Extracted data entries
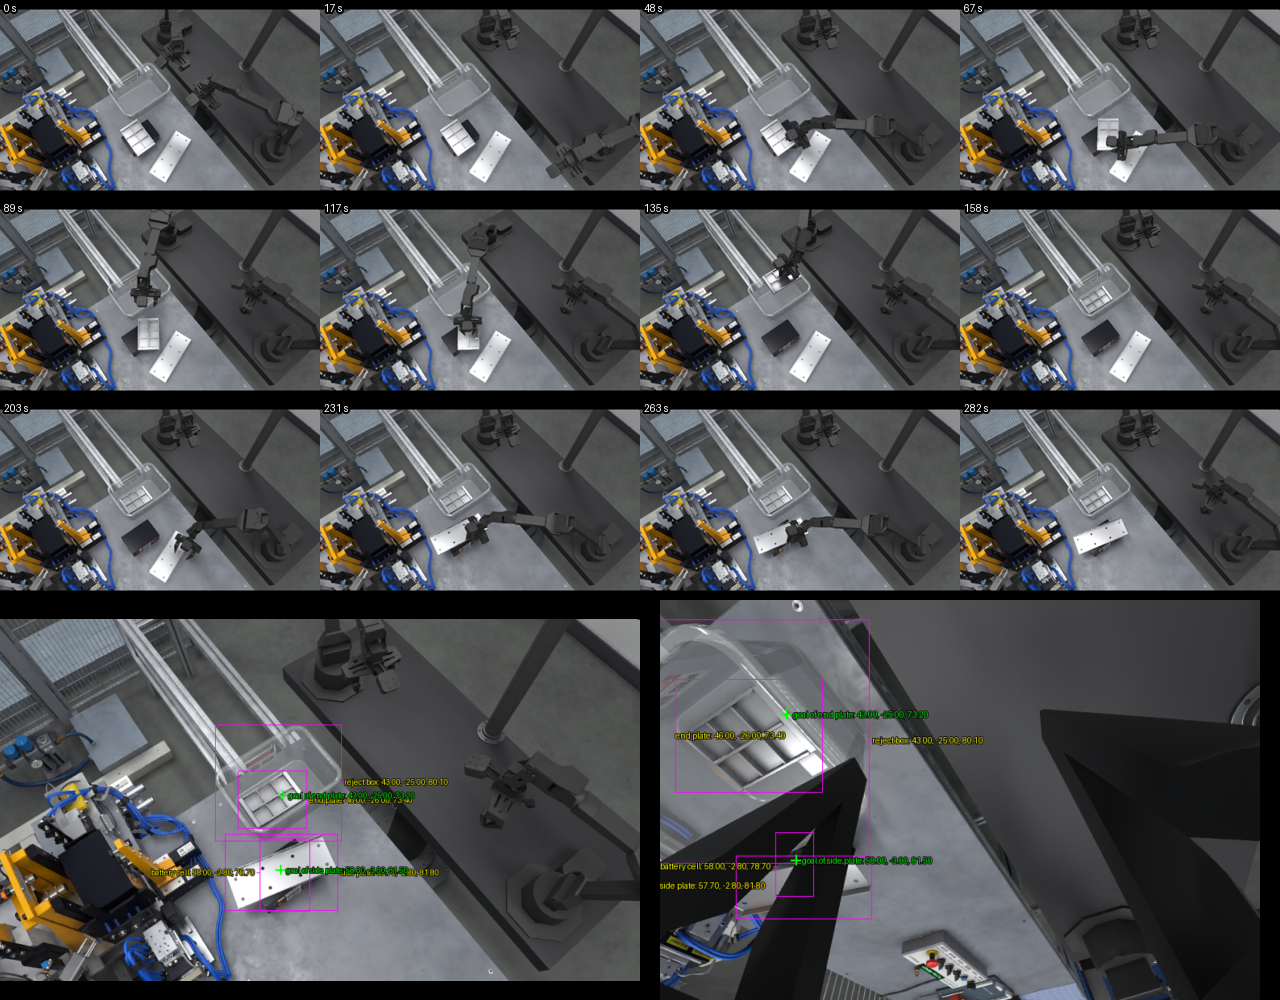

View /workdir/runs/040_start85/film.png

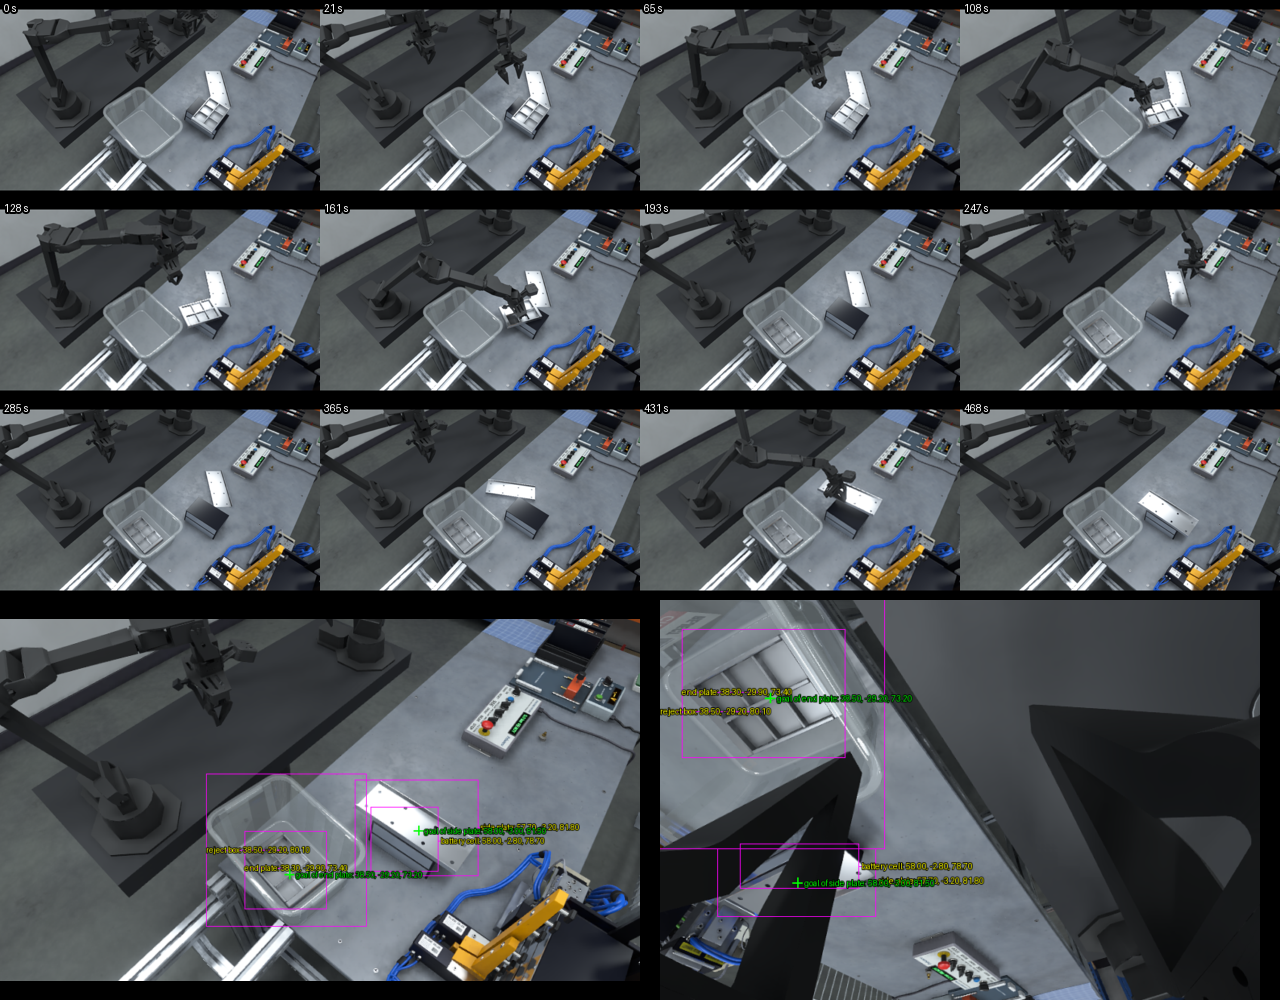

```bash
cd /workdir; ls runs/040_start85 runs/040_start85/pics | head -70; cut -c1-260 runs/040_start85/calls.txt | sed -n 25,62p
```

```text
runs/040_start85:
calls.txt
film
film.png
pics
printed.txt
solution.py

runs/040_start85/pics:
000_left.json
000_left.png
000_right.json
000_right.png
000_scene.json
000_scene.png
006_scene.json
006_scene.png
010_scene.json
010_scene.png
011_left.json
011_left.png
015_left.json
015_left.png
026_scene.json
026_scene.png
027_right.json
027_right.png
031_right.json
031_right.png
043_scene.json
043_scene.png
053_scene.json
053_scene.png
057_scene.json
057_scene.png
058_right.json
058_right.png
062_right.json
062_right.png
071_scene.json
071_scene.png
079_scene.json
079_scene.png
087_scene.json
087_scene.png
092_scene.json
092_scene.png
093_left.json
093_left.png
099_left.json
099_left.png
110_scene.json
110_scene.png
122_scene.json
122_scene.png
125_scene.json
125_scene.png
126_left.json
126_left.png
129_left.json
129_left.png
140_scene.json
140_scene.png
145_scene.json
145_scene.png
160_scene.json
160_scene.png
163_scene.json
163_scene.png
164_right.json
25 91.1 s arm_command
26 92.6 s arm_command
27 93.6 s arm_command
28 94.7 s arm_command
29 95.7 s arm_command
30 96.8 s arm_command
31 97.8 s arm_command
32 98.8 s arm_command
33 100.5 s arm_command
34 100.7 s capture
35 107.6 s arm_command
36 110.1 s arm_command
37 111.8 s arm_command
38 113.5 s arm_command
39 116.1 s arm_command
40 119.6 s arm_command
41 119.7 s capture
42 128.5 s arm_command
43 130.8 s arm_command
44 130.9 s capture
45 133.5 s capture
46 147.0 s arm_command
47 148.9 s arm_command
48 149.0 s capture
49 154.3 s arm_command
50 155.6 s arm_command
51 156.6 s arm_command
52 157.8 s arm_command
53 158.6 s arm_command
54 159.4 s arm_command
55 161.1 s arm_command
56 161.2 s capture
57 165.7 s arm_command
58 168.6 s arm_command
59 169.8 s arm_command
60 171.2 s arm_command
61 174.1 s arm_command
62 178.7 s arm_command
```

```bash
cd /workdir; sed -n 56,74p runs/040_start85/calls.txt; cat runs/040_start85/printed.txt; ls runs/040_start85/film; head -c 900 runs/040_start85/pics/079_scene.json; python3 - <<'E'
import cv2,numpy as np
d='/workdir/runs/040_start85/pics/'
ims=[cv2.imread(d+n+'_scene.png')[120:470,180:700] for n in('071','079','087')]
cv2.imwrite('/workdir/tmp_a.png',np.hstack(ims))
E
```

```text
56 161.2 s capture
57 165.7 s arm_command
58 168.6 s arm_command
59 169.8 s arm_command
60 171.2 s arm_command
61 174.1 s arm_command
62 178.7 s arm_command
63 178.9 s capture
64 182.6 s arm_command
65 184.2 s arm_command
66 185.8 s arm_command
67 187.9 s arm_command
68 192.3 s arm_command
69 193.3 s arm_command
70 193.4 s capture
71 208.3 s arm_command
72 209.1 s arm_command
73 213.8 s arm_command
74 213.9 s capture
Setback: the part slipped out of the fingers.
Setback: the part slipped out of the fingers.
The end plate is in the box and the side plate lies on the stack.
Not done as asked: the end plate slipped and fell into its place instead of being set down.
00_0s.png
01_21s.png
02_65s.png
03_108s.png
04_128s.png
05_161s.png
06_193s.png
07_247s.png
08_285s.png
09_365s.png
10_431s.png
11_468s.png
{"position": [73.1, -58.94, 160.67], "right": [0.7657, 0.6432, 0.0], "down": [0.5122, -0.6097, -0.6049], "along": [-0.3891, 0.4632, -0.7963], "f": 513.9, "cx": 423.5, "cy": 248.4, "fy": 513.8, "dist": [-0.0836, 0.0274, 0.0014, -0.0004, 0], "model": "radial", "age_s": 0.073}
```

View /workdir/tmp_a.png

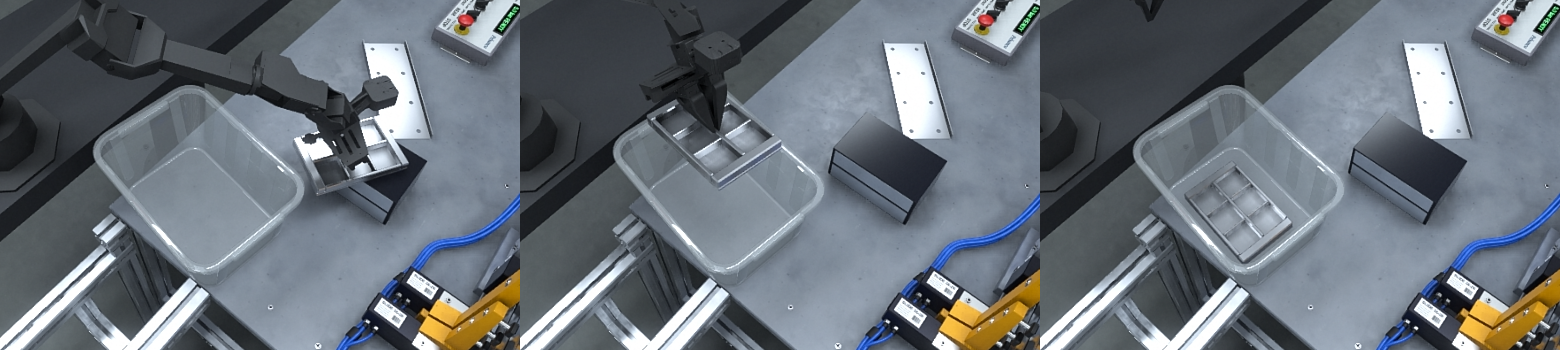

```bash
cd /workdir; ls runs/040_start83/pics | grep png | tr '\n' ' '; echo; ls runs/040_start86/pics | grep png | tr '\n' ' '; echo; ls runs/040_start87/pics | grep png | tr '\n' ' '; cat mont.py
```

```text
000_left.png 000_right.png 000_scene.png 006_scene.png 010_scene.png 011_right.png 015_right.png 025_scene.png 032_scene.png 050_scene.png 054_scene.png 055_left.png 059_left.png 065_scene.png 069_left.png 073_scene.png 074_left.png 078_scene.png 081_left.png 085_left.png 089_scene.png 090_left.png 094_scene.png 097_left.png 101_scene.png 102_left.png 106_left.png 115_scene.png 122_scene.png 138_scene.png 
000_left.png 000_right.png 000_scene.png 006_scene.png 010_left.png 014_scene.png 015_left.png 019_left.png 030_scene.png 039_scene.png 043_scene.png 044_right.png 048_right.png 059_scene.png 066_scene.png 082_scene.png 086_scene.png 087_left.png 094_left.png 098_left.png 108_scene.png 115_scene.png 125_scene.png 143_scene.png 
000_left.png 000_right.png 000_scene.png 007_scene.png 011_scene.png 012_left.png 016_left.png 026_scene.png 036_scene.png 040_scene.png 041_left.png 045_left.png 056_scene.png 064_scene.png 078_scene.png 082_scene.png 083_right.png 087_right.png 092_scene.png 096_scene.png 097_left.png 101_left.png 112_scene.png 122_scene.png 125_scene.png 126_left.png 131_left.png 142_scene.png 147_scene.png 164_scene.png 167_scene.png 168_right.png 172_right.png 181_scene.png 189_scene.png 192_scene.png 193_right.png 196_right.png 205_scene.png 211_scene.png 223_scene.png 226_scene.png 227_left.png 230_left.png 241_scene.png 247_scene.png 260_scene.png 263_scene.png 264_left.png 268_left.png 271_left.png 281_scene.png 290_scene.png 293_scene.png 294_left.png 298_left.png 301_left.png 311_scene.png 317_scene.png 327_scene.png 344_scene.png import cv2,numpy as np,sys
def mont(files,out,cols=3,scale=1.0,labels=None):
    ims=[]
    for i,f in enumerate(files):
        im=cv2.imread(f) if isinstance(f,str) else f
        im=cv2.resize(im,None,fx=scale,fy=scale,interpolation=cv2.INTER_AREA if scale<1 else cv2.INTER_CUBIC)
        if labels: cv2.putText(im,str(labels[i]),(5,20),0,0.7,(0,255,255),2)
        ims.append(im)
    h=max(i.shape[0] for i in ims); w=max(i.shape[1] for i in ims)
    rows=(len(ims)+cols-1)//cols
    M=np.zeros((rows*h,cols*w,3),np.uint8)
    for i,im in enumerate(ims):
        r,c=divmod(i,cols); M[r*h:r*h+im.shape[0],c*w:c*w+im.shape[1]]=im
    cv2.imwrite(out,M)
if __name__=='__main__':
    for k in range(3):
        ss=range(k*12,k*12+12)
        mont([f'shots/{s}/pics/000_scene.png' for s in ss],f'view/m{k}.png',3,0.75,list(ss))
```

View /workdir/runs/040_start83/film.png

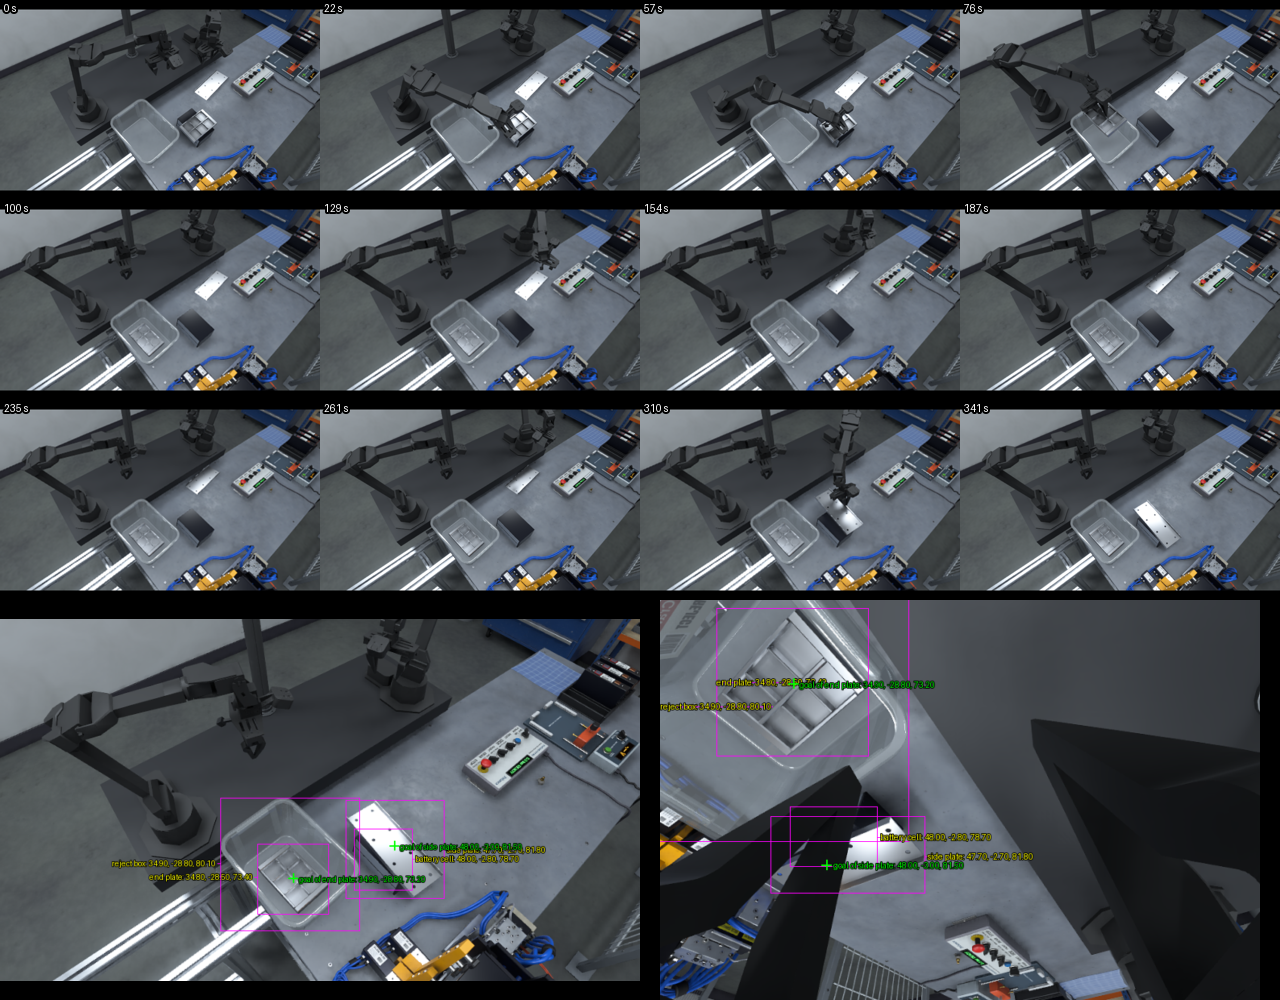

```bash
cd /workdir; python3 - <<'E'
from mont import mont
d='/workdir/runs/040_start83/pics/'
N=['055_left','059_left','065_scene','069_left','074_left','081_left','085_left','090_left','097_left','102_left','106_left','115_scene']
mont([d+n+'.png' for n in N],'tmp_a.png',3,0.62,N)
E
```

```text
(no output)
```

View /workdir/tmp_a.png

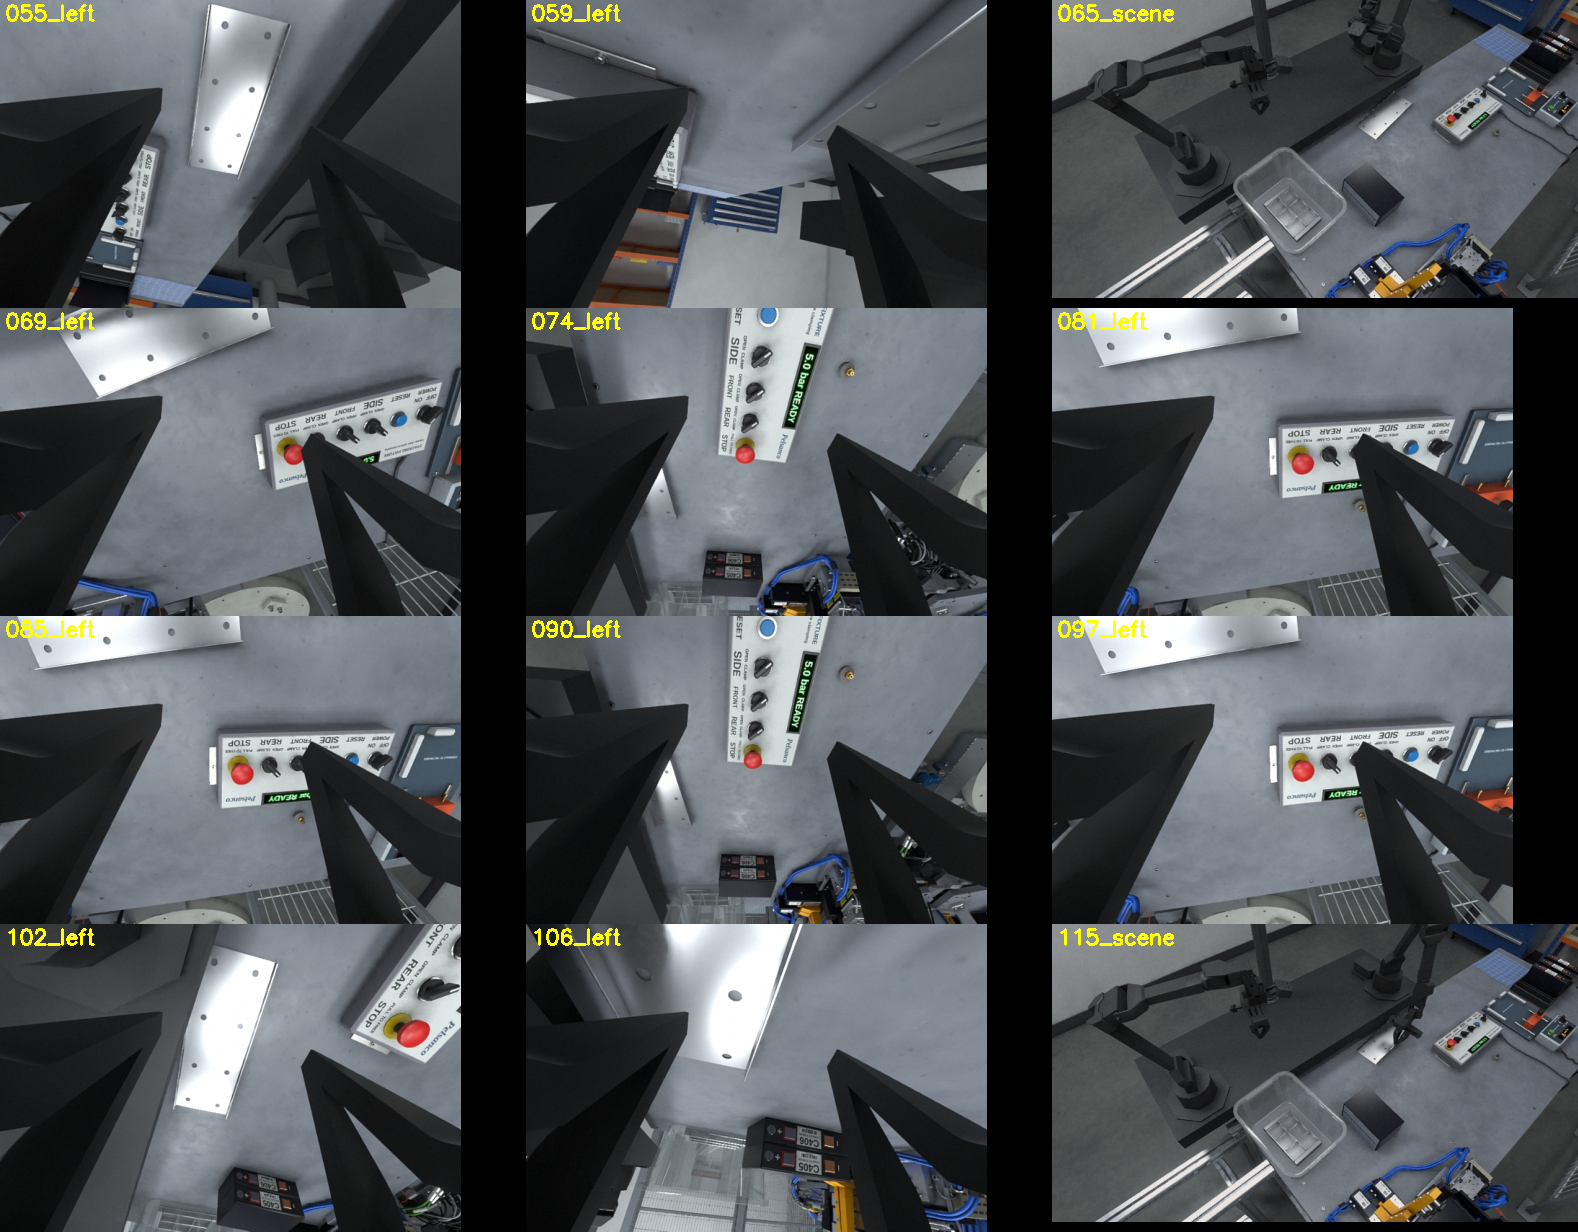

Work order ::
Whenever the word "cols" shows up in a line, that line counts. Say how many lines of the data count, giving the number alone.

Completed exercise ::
4